Un Japon qui doit se faire à l’immigration
La société japonaise semble avoir encore du mal avec l’idée de voir des diasporas s’installer sur l’archipel. Pourtant il y a eu des précédents, comme les Chinois et Coréens du Japon. Mais ceux-ci ont perdu leur nationalité japonaise en 1951 et leurs descendants n’ont pour la plupart pas le droit de vote.
Il y a aussi le cas des Brésiliens et des Péruviens du pays : ceux-ci sont majoritairement des descendants des Japonais émigrés au XIXe siècle. À partir des années 1990, ceux-ci ont eu droit à un régime privilégié pour revenir sur la terre de leurs ancêtres. Avec un succès toutefois mitigé : quand a éclaté la crise de 2008 et que de nombreuses firmes japonaises ont dû licencier, le gouvernement a offert une prime de 3.000 dollars à chacun de ces immigrés d’Amérique du Sud qui voudrait retraverser le Pacifique.

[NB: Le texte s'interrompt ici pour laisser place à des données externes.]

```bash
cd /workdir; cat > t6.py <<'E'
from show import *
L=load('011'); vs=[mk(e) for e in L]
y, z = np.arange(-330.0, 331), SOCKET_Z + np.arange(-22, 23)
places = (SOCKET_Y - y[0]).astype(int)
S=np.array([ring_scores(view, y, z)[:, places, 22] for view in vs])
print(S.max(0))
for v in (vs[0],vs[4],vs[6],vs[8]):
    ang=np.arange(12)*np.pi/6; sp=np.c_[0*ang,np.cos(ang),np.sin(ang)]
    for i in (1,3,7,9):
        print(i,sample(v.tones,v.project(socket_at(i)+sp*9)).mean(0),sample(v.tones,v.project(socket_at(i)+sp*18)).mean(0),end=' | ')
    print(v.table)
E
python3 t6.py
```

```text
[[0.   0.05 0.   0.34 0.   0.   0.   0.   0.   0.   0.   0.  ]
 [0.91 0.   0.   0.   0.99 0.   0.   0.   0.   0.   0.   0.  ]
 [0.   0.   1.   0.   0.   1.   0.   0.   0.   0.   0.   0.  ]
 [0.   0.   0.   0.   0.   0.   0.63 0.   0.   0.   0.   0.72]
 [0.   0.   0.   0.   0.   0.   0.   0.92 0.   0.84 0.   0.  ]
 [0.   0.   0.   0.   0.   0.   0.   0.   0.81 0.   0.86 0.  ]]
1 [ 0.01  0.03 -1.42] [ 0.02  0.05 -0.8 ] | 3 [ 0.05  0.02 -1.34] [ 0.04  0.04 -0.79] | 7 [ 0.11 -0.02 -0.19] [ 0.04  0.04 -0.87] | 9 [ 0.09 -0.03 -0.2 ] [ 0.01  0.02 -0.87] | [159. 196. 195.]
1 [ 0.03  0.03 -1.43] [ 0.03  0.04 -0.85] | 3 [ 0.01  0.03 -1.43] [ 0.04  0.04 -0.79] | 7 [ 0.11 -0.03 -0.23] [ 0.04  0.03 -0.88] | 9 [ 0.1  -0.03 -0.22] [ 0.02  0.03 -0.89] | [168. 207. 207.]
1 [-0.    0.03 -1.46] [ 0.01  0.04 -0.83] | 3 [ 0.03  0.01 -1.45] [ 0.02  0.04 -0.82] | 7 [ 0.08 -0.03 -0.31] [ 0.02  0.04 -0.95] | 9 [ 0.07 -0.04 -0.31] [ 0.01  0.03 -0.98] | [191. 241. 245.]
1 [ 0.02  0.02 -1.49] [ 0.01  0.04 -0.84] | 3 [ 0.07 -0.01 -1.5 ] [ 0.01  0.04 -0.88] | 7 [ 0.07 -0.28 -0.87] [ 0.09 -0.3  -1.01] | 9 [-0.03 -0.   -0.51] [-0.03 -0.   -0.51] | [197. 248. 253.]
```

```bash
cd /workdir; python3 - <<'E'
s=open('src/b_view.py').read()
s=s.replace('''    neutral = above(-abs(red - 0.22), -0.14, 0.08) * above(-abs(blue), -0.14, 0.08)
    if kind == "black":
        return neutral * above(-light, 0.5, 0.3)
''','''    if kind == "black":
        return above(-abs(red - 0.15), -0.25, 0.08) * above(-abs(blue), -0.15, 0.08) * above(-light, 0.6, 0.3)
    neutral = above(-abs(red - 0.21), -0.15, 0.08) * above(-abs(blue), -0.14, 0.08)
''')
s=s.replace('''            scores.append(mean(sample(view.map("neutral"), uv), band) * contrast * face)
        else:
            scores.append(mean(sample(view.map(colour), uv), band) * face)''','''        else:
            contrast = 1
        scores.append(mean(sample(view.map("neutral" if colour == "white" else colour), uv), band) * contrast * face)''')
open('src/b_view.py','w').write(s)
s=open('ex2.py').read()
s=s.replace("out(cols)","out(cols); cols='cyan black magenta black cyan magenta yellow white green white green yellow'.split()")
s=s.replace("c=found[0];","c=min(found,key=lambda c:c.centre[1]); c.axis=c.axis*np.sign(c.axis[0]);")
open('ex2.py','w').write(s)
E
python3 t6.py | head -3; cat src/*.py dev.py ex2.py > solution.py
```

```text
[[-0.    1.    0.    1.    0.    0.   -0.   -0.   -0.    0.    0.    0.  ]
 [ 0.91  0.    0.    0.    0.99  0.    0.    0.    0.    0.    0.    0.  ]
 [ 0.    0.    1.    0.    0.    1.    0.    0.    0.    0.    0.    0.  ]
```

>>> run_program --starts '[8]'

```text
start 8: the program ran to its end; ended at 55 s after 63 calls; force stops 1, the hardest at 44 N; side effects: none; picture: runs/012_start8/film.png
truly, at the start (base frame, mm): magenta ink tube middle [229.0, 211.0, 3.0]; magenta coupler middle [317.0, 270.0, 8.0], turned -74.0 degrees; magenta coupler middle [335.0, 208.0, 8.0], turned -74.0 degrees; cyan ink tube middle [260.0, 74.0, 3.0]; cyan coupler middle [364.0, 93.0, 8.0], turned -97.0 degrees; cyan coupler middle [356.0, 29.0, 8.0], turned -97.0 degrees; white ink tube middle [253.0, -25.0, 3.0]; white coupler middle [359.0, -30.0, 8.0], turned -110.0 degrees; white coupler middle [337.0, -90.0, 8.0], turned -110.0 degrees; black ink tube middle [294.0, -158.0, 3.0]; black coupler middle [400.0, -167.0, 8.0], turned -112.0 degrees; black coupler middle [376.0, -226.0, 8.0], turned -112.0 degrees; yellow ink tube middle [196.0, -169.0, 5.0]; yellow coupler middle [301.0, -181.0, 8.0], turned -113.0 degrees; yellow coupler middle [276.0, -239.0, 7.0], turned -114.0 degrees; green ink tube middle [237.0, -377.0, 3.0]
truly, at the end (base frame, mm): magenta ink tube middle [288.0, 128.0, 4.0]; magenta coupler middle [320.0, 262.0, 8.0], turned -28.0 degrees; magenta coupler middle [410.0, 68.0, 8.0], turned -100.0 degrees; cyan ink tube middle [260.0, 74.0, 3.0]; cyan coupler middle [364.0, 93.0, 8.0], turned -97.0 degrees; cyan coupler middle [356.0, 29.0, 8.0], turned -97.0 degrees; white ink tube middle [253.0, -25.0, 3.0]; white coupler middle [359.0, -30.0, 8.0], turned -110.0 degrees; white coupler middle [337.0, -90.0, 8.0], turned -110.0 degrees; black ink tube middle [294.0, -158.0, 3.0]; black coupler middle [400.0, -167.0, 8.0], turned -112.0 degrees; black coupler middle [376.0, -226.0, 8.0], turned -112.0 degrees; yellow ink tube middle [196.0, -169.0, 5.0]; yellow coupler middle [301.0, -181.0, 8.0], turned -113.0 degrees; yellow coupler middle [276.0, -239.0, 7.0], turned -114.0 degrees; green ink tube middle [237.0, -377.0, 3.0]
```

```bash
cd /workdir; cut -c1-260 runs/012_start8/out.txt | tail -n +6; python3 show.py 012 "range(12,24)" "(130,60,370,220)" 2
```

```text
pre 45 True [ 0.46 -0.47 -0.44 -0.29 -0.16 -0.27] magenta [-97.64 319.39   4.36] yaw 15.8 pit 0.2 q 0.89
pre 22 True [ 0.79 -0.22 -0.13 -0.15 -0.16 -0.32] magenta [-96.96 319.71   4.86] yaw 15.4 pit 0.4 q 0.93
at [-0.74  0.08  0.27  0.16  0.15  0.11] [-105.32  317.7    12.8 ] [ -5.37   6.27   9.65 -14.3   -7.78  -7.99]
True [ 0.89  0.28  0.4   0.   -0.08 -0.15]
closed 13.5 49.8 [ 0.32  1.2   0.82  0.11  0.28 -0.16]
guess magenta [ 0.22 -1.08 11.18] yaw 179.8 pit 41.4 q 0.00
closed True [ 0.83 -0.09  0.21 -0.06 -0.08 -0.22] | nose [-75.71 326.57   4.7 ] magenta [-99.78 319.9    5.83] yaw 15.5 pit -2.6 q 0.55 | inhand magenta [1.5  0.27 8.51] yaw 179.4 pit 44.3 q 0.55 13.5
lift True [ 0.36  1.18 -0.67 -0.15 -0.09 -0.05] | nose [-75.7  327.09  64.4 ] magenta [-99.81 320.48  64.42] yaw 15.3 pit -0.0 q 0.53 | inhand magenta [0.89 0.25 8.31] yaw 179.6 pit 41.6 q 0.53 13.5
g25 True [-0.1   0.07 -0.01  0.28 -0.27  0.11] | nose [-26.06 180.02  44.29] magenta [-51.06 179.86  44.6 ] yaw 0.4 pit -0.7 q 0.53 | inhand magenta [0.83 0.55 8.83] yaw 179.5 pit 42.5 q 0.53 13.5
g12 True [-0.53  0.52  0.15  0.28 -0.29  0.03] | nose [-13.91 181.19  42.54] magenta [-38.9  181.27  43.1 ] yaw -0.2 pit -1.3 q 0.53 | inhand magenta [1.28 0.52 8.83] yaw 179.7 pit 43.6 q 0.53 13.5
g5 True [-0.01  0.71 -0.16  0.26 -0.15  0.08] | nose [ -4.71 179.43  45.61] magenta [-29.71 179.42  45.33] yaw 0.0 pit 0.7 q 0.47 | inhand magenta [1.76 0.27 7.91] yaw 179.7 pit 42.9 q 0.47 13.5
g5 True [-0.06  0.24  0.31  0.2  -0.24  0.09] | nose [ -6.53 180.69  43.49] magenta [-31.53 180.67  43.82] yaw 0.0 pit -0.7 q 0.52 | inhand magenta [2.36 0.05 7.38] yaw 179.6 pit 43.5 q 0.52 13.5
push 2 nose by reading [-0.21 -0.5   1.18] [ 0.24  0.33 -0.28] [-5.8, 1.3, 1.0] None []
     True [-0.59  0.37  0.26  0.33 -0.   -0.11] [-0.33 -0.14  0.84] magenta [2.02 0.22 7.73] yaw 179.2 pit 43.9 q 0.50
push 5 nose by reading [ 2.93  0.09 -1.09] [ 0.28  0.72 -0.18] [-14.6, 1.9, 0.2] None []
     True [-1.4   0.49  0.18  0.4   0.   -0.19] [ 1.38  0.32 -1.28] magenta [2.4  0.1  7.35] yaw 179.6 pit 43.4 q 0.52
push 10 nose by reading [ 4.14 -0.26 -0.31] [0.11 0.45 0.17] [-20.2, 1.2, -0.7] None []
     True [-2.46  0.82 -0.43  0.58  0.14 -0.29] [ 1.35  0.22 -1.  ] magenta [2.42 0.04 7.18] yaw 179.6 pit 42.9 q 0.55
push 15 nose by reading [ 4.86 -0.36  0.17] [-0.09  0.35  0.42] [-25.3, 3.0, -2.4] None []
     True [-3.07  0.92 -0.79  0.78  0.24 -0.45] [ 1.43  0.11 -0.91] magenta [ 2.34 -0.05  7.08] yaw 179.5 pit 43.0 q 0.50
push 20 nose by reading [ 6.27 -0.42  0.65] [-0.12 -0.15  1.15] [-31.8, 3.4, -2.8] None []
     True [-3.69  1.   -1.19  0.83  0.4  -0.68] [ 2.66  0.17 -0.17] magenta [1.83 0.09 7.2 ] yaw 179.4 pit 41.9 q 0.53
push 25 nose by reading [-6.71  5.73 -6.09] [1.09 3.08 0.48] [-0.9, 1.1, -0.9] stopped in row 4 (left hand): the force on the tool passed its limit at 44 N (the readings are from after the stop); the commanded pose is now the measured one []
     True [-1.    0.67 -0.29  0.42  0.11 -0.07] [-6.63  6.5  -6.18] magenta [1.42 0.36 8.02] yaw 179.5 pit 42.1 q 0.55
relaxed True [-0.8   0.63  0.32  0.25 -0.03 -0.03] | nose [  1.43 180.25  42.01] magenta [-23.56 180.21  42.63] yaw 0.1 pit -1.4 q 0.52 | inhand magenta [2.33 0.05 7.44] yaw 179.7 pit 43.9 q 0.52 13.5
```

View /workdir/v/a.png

- Pourtant, les choses bougent : en 2022 le Japon comptait 2,1 % de travailleurs immigrés (soit 2,76 millions de personnes) sur son territoire, tandis que le nombre total de résidents étrangers a atteint les 3 millions. C’est beaucoup moins que la moyenne de 12% des pays de l’OCDE, mais c’est un quasi-doublement sur une trentaine d’années.